This story raises questions about the potential of delight in customer engagement. Can delight be measured, managed, and institutionally delivered? What is the economic payoff for businesses?

But, to start with delight itself: delight occurs at the intersection of customer joy and surprise. In the past, customer delight was restricted to elite brands due to perceived high costs. However, thanks to technological advancements and a shift toward customer-centric practices, companies now have smarter and more effective methods to deliver delightful experiences that yield long-term returns.

Our Growth, Marketing & Sales Practice has done extensive research to uncover the profound impact of customer delight on business success. Surveying 25,000 customers across diverse industries such as tourism, insurance, and banking, we have discovered compelling evidence: delight not only cultivates loyalty and repurchase but also fuels revenue growth through cross-selling and up-selling opportunities.

In this article, we cover the key findings of the survey, which reveal a clear advantage for companies that prioritize delight. Our research revealed that they outperform their competitors in key metrics such as net promoter score (NPS), revenue, and total return to shareholders (TRS). By prioritizing customer delight and implementing smart, sustainable strategies, companies can unlock new frontiers of service and drive lasting returns without incurring prohibitive expenses.
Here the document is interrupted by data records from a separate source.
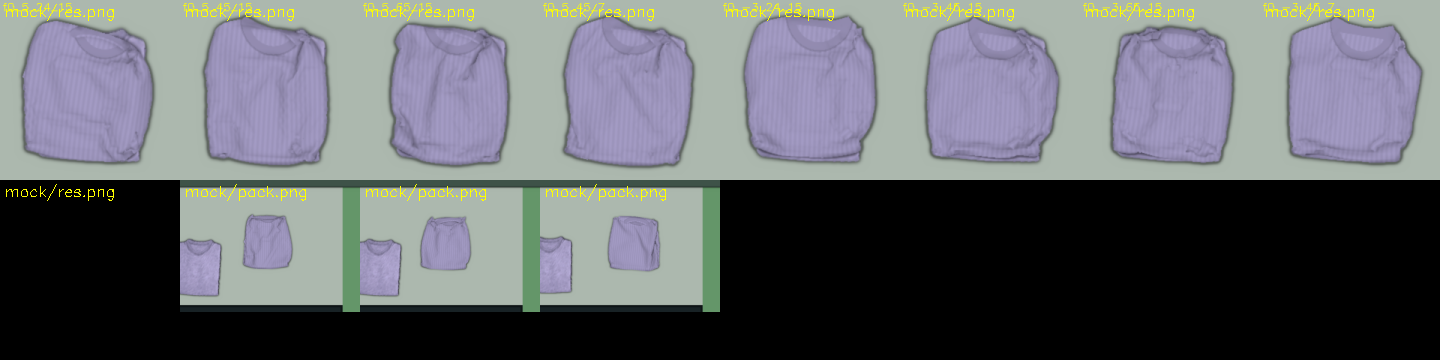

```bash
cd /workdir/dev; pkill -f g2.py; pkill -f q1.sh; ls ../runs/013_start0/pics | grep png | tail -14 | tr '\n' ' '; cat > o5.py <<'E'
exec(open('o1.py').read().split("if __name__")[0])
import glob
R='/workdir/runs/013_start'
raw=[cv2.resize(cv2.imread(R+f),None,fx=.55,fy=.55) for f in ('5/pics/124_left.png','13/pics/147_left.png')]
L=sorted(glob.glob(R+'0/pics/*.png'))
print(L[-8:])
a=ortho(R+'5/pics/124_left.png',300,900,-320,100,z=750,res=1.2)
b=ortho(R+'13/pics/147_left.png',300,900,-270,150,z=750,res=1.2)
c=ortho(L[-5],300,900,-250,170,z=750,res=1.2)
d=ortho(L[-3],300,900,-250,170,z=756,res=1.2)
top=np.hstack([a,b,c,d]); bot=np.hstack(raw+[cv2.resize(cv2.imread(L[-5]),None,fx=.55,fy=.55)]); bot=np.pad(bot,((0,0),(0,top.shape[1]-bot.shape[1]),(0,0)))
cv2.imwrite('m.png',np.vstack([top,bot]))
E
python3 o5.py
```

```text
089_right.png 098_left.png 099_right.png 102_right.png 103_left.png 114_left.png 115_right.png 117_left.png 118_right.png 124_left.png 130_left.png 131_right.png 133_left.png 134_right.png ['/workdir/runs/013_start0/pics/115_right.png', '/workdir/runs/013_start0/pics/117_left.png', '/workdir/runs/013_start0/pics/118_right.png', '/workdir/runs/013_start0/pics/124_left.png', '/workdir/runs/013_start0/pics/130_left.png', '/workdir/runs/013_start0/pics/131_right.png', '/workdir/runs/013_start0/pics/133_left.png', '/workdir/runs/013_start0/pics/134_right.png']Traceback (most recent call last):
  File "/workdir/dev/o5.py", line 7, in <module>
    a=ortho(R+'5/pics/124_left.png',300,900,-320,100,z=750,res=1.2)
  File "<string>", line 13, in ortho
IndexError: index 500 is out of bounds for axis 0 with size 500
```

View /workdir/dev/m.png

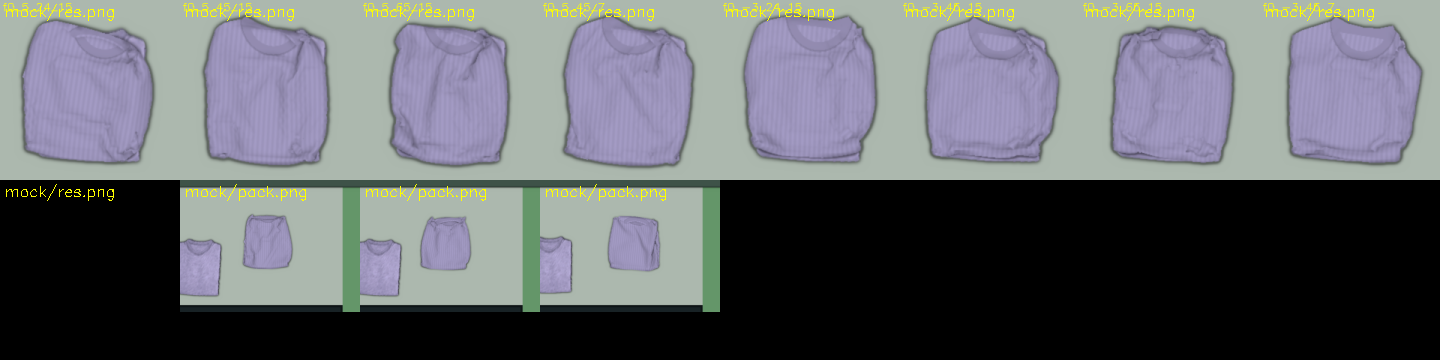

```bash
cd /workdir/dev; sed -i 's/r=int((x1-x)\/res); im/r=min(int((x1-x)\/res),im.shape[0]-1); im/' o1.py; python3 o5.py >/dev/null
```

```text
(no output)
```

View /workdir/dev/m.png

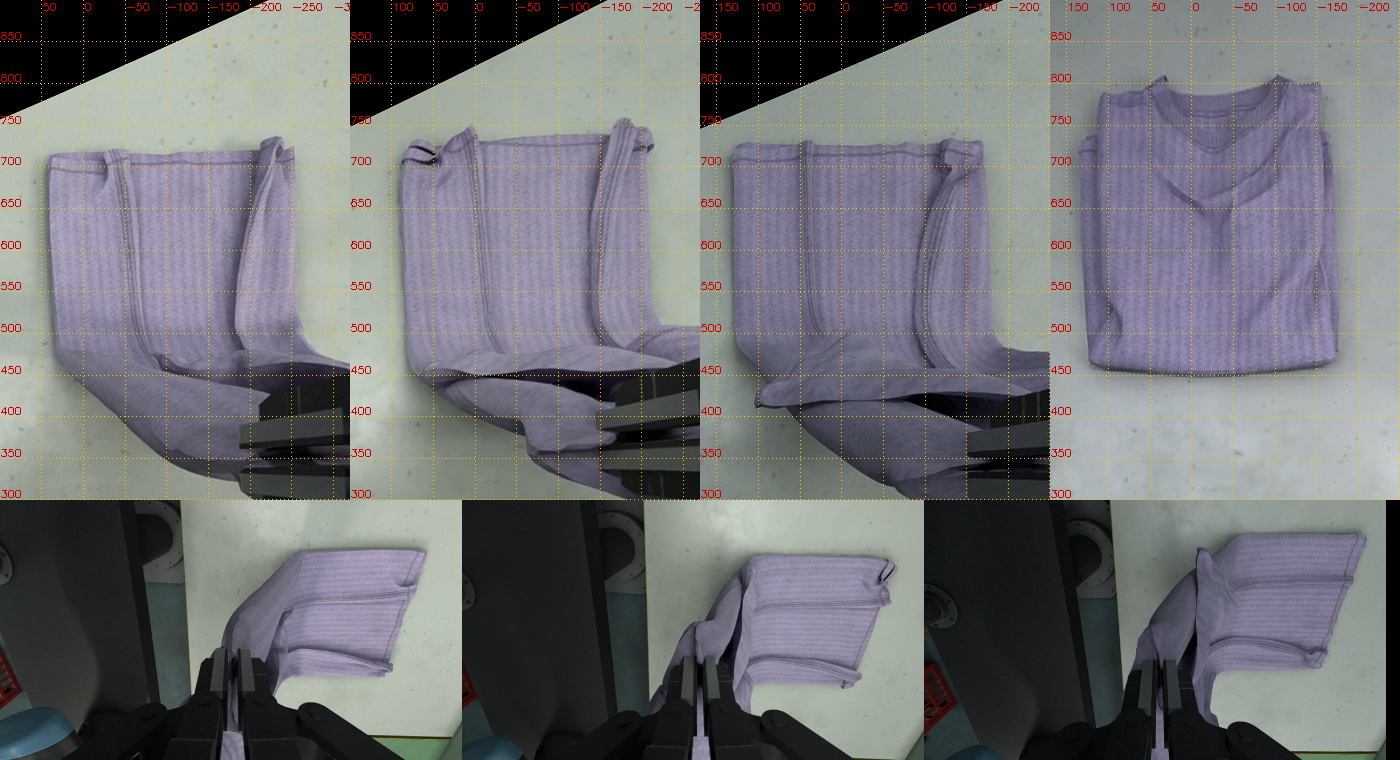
To have a successful customer interaction, however, both the rational and emotional aspects of customer experience must be addressed. For example, if you are taking a ride in a cab, you expect to reach your destination. If you arrive before the anticipated time, chances are that you will be satisfied with the experience. Meeting customer expectations and satisfaction continues to be mission-critical—they are both vital elements in customer experience before delight can happen—but to elevate the experience, delight is needed; delight has the power to amplify retention, referrals, and revenue of satisfied customers.

Delight: The sweet nexus between joy and surprise

Before exploring the impact of delight, it is important to understand the science behind it. Delight is a deep, emotional reaction characterized by joy and surprise, stemming from an experience that provides something unexpected and extraordinary, transcending daily life.2 Delight occurs only at the intersection of joy and surprise (Exhibit 1).

1
Joy and surprise are basic human emotions that together evoke delight.

Surprise unfolds in four stages. First, we freeze, stunned by the unexpected, and we pause. Second, we try to comprehend the reason for the surprise. Third, we shift; the surprise alters our perspective as we uncover something new. Fourth, we experience joy and are so delighted that we feel compelled to tell others about our encounter.

Although surprise tends to be short-lived, it has a disproportionate impact on how well we remember it—the hippocampus, the part of the brain that stores information, is activated when people experience surprise. As a result, our brains retain more details about this event than in an average moment.3 Joy, conversely, is the more intuitive, happy, emotional reaction. Combine it with surprise and the magical moment of delight emerges.

And, delight is distinct from satisfaction. Satisfaction is a rational, cognitive response to a service performance or experience based on previously held expectations. If a company just about meets a customer’s expectations, the person is neutral or has no reaction. When expectations are exceeded, the customer is satisfied. And, when something unexpected happens on top of satisfaction, the customer becomes delighted.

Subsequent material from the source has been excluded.